Liebeserklärung an Lichtenberg: Trampelpfade, Sehnsuchtswege
Ode ans Urbane: Die vier Medienkünstler Heinz Emigholz, Harun Farocki, Maria Vedder und Johannes Kochs stellen gemeinsam aus.
Das Liebesgedicht an Lichtenberg muss erst noch geschrieben werden. Die ersten Zeilen aber haben vier Medienkünstler schon einmal verfasst. Unter dem Titel „Moments of Awareness“ zeigen sie in der Kommunalen Galerie des Bezirks ihre Ode ans Urbane: Heinz Emigholz, der im vergangenen Jahr überraschend verstorbene Harun Farocki, Maria Vedder und Johannes Kochs, der den Anstoß zur gemeinsamen Ausstellung gab.
Alle Vier leben und lebten im Victoria-Kiez, jener von Bahndämmen umschlossenen steinernen Insel, ein klassischer Arbeiterkiez, in dem Heinrich Zille seine Milljöhstudien machte. Bis vor Kurzem schien der Boom der aufstrebenden Stadt an ihr vorüberzugehen. Der Krach von der Großbaustelle am Ostkreuz lärmte zwar herüber, aber auf der Riesenbrache, wo einst das Gasometer stand, herrschte noch die Idylle: Hier schlug der Kinderzirkus sein Zelt auf, hier wurde gepicknickt, wurden Ostereier versteckt. Inzwischen sind auch auf diesem letzten freien Fleck Betonwände hochgezogen, ein riesiger Block für 160 Wohnungen, die dem Viertel zahlreiche Neubewohner bescheren.

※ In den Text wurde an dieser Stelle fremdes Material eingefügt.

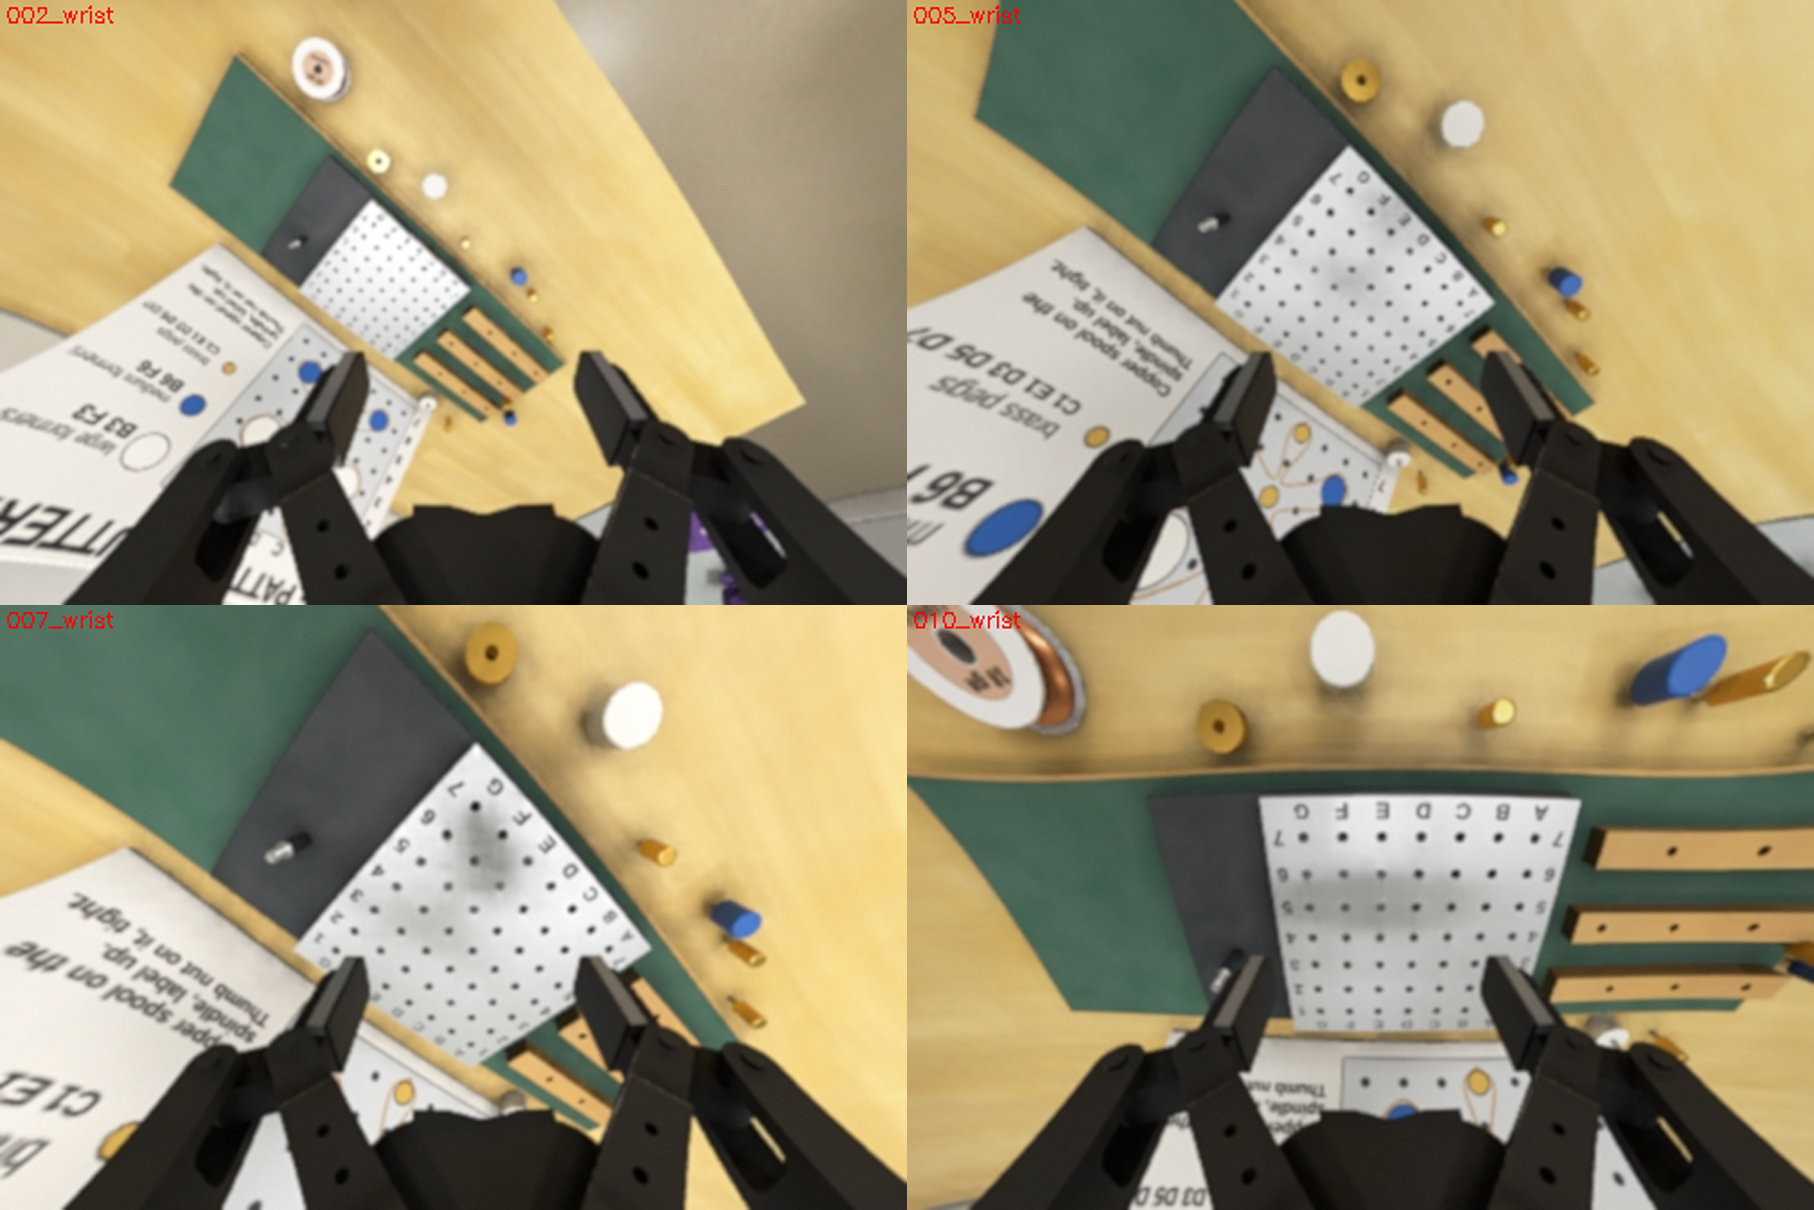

Maria Vedder erinnert mit ihren „Desire Lines“ daran, wie es davor auf der grünen Wiese war. Ihr Video ist eine lakonische Betrachtung jener Trampelpfade, die einst kreuz und quer durch Büschel und Gestrüpp gingen. Die Wege folgen einer rätselhaften Dramaturgie, ihre Verzweigungen entbehren scheinbar jeder Logik und führen doch geradewegs zum Ziel. Fast wirken sie wie Hieroglyphen, lesbar nur von den Füßen der Bewohner. Die Stadt ist hier noch nicht domestiziert wie in Harun Farockis Video-Installation „Gegen-Musik“, die Bilder aus den Schaltzentralen der Verkehrsüberwachung im nordfranzösischen Lille zeigt.
Auch Heinz Emigholz schweift in die Ferne mit seinem 35-Millimeter-Film „Schindlers Häuser“, der in Los Angeles entstand, wohin es den österreichischen Moderne-Architekten Rudolf Schindler in den zwanziger Jahren verschlug. Menschen sieht man im Film keine, nur die Ansichten der Gebäude, ihr Inneres. Dazu hört man aus der Ferne die Geräusche der Stadt.
Johannes Kochs macht es andersherum. Er kehrt zurück nach Lichtenberg, wo er Menschen seiner Nachbarschaft in stiller Pose vor ihren Geschäften, am Arbeitsplatz, zu Hause filmt: 15 kinematografische Porträts insgesamt. Manchmal lächeln seine Protagonisten oder schauen zwischendurch verlegen weg, dann wechseln sie unruhig Stand- und Spielbein. Prompt beginnt der Betrachter zu raten, was genau sie machen, worin ihre Tätigkeit besteht, wie sie leben, in welcher Verbindung der Filmemacher mit ihnen steht. Menschen, Häuser, Wege – daraus ist die Stadt gemacht. Ob in Los Angeles, Lille oder eben Lichtenberg.
rk - Galerie für zeitgenössische Kunst, Möllendorffstr. 6, bis 15. Januar; Montag bis Freitag 10 – 18 Uhr.